O esporte paralímpico brasileiro vivenciou um ano de performances marcantes e desafios significativos, inaugurando o ciclo preparatório para os Jogos de Los Angeles em 2028. A temporada paralímpica de 2024 foi notável pelos resultados excepcionais em Campeonatos Mundiais, com o Brasil atingindo o topo do pódio em modalidades como atletismo e judô, estabelecendo novos recordes e consolidando a força dos atletas nacionais no cenário global. Contudo, o período também foi palco de tensões nos bastidores, especialmente no tênis de mesa, onde um impasse entre atletas e a Confederação Brasileira de Tênis de Mesa (CBTM) sobre exigências do programa Bolsa Atleta gerou polêmica. O otimismo, no entanto, prevalece com o início de 2025, impulsionado por conquistas inéditas e a promessa de futuros sucessos.
Sucessos históricos no cenário global
A temporada de 2024 foi um marco para o esporte paralímpico brasileiro, com os atletas demonstrando uma capacidade extraordinária de superação e excelência.

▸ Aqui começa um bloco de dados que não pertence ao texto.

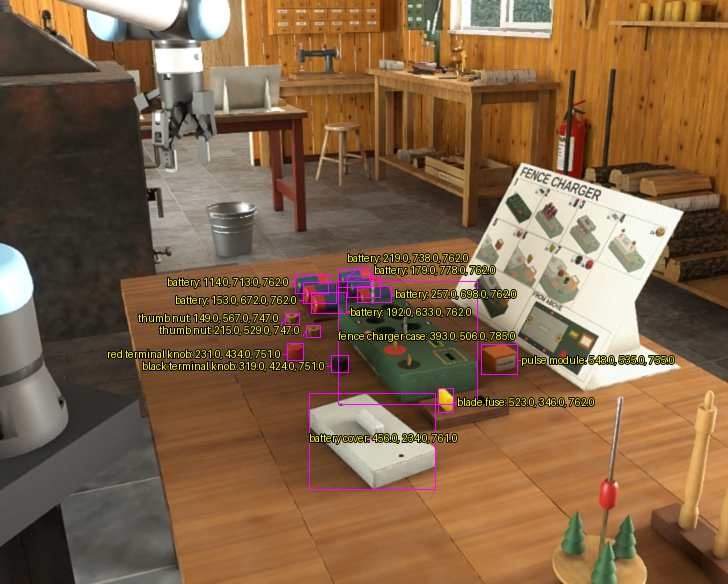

Em diversas modalidades, o Brasil não apenas conquistou medalhas, mas também redefiniu padrões de desempenho, alcançando posições inéditas e consolidando sua relevância no panorama internacional. O caminho para os Jogos Paralímpicos de Los Angeles em 2028 começou com uma série de feitos que enchem de orgulho a nação, destacando a dedicação e o talento dos paratletas.
O brilho do judô paralímpico
Realizado em maio, na cidade de Astana, Cazaquistão, o Campeonato Mundial de Judô Paralímpico testemunhou um feito histórico para o Brasil. A delegação brasileira conquistou 13 pódios, sendo cinco ouros, liderando o quadro de medalhas de forma inédita. Entre os grandes nomes que brilharam, destacam-se a paulista Alana Maldonado, que se tornou tricampeã mundial na categoria até 70 quilos (kg) da classe J2 (baixa visão), e o paraibano Wilians Araújo, bicampeão na categoria acima de 95 kg da classe J1 (cego total).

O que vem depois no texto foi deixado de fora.